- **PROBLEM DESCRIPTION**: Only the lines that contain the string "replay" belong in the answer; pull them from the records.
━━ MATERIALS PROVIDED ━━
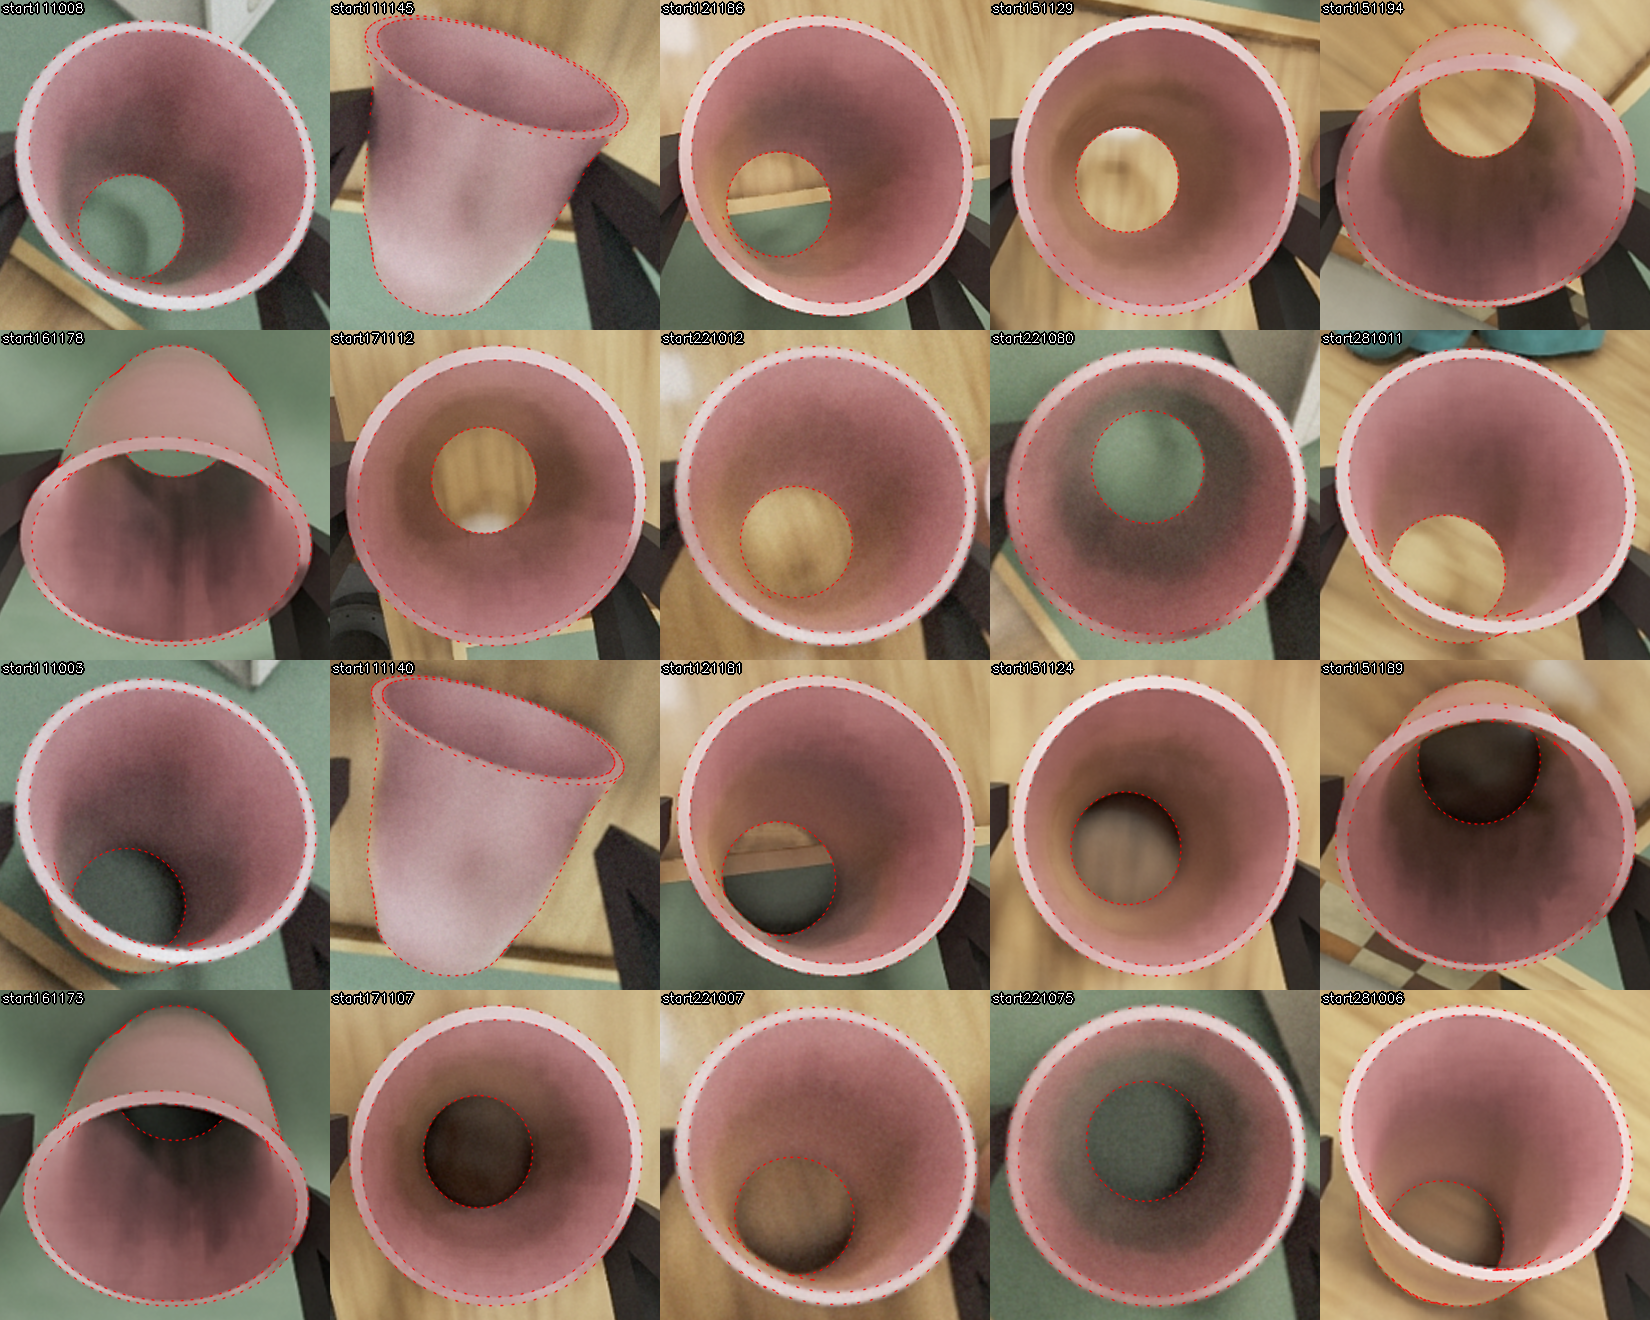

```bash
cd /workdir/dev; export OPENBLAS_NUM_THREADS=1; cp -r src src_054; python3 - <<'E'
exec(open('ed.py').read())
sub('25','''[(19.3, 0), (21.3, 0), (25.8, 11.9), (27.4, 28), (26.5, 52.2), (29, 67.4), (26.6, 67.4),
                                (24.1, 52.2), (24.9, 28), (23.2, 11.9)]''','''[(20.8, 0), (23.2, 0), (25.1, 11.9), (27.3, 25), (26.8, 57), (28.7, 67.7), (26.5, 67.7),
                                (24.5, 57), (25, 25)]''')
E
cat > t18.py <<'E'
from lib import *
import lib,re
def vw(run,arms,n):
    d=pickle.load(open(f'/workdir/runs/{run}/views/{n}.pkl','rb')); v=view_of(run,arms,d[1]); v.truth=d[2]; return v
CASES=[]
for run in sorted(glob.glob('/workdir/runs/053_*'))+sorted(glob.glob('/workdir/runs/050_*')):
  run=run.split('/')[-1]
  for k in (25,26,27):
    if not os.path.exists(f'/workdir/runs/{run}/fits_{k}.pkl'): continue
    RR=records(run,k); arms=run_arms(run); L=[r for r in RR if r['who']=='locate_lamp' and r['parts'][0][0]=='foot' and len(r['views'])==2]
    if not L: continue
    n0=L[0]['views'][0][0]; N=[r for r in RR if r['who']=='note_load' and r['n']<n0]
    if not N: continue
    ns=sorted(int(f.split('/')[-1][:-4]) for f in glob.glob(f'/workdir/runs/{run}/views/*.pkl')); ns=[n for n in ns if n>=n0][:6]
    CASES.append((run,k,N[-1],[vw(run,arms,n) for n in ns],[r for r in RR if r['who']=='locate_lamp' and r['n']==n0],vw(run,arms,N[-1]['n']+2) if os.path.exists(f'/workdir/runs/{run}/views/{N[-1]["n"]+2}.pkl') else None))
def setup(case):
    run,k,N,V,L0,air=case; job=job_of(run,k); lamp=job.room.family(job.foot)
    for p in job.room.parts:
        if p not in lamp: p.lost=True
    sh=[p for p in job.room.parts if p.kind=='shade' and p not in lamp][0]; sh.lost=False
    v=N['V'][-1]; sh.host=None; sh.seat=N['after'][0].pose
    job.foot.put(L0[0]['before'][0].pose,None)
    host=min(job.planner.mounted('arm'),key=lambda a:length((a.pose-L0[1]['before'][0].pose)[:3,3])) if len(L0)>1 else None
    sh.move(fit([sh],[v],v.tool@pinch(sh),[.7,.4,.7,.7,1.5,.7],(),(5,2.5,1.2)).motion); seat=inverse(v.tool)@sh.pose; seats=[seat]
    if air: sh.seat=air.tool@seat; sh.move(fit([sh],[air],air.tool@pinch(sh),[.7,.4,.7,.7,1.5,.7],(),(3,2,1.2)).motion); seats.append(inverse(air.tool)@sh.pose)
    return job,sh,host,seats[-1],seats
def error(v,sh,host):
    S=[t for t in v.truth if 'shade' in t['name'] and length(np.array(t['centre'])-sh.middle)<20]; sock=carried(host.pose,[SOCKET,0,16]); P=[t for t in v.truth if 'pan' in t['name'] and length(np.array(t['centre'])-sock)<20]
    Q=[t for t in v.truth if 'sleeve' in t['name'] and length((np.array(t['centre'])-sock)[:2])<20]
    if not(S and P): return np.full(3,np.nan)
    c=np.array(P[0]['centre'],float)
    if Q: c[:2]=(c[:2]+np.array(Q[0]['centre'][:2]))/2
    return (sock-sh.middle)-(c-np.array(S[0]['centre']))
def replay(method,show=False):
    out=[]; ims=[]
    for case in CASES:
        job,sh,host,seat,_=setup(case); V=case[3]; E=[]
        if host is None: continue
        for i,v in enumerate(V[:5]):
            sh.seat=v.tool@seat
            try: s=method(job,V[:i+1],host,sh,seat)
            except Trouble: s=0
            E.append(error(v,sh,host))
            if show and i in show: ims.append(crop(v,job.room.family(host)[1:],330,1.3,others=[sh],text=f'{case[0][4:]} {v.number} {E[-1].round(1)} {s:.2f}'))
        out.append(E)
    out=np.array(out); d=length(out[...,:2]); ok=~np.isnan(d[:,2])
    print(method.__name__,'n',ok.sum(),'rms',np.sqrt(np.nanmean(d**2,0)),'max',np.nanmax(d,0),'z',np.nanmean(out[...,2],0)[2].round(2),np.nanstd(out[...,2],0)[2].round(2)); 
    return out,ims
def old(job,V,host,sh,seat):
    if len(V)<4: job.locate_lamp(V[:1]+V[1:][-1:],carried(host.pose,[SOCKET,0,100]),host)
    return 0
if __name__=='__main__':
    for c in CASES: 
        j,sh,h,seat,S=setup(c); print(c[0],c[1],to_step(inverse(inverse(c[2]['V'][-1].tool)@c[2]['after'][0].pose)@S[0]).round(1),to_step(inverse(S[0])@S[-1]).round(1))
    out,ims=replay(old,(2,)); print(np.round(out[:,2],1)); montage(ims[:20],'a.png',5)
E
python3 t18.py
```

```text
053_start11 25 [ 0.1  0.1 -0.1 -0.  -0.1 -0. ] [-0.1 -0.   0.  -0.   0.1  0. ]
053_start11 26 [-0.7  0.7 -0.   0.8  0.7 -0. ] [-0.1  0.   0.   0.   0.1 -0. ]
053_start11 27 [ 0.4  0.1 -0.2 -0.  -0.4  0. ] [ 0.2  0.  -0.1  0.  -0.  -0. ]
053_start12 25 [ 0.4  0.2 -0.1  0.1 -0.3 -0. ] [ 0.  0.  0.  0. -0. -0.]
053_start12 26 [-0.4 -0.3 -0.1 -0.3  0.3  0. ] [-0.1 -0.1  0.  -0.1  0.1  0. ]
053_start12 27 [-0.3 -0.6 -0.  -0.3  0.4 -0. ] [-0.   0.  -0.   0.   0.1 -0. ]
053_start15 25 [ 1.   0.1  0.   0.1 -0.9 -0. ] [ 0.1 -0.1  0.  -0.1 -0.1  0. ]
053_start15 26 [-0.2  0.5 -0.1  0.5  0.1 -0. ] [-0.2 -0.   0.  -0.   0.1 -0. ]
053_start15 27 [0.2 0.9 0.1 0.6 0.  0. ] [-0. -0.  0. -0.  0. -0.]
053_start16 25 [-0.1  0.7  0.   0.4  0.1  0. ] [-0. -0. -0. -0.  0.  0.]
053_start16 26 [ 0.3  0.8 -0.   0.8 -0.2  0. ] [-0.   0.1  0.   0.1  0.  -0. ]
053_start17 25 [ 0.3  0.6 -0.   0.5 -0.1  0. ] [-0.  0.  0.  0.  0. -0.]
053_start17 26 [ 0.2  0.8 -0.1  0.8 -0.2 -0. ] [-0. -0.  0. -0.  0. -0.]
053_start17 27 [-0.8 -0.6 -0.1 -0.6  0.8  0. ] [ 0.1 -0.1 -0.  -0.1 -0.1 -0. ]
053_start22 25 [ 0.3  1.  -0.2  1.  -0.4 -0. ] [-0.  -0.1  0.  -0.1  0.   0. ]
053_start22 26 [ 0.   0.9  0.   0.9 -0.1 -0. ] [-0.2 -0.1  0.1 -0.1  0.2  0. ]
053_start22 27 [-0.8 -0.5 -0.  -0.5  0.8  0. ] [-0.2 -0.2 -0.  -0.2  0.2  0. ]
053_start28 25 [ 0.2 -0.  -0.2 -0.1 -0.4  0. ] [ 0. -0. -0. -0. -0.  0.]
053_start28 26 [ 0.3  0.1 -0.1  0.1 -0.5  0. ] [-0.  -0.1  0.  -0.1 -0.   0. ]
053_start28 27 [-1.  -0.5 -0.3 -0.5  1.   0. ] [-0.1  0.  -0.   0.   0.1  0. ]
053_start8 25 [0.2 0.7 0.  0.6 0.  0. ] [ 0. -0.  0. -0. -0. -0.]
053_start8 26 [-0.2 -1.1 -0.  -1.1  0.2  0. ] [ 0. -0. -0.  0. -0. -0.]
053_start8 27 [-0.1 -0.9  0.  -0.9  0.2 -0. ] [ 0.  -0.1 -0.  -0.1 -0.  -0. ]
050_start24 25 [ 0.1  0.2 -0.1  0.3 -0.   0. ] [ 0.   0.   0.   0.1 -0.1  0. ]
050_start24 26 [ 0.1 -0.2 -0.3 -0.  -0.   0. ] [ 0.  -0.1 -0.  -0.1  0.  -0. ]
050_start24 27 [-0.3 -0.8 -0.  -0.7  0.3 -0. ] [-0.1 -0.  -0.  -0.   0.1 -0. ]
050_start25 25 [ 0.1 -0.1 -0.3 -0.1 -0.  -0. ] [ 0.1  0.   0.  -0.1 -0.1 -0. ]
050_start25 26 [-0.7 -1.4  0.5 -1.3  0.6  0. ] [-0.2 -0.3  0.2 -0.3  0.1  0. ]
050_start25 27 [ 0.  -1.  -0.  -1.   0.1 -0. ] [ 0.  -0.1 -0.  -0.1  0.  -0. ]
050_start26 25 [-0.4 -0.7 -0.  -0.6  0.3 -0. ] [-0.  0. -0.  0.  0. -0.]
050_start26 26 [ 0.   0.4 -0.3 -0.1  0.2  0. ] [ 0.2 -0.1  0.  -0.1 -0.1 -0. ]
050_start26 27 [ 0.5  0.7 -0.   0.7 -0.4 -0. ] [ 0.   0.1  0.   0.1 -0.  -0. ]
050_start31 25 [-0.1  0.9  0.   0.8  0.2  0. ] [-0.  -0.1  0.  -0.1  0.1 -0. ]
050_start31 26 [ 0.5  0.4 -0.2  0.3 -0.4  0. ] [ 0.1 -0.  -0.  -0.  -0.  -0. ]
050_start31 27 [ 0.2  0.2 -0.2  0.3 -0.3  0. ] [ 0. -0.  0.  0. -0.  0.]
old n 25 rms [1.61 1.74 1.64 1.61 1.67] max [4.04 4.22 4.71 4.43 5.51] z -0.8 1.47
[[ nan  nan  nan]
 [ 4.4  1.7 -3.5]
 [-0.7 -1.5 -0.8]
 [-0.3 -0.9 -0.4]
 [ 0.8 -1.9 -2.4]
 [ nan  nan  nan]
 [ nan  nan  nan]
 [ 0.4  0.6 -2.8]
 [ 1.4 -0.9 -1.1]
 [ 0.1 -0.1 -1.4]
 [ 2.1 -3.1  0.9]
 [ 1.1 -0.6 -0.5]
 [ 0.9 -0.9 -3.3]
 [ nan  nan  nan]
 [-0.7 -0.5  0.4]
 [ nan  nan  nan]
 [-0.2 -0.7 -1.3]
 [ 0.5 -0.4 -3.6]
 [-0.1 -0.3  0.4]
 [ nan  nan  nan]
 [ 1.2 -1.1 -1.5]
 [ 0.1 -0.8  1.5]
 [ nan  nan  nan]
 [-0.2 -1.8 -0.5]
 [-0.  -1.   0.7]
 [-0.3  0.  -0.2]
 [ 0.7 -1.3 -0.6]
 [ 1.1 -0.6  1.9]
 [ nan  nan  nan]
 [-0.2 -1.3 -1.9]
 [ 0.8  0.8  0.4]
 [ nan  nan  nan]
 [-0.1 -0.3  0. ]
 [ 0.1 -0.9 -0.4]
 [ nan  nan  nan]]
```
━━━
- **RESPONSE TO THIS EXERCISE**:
def replay(method,show=False):
    out,ims=replay(old,(2,)); print(np.round(out[:,2],1)); montage(ims[:20],'a.png',5)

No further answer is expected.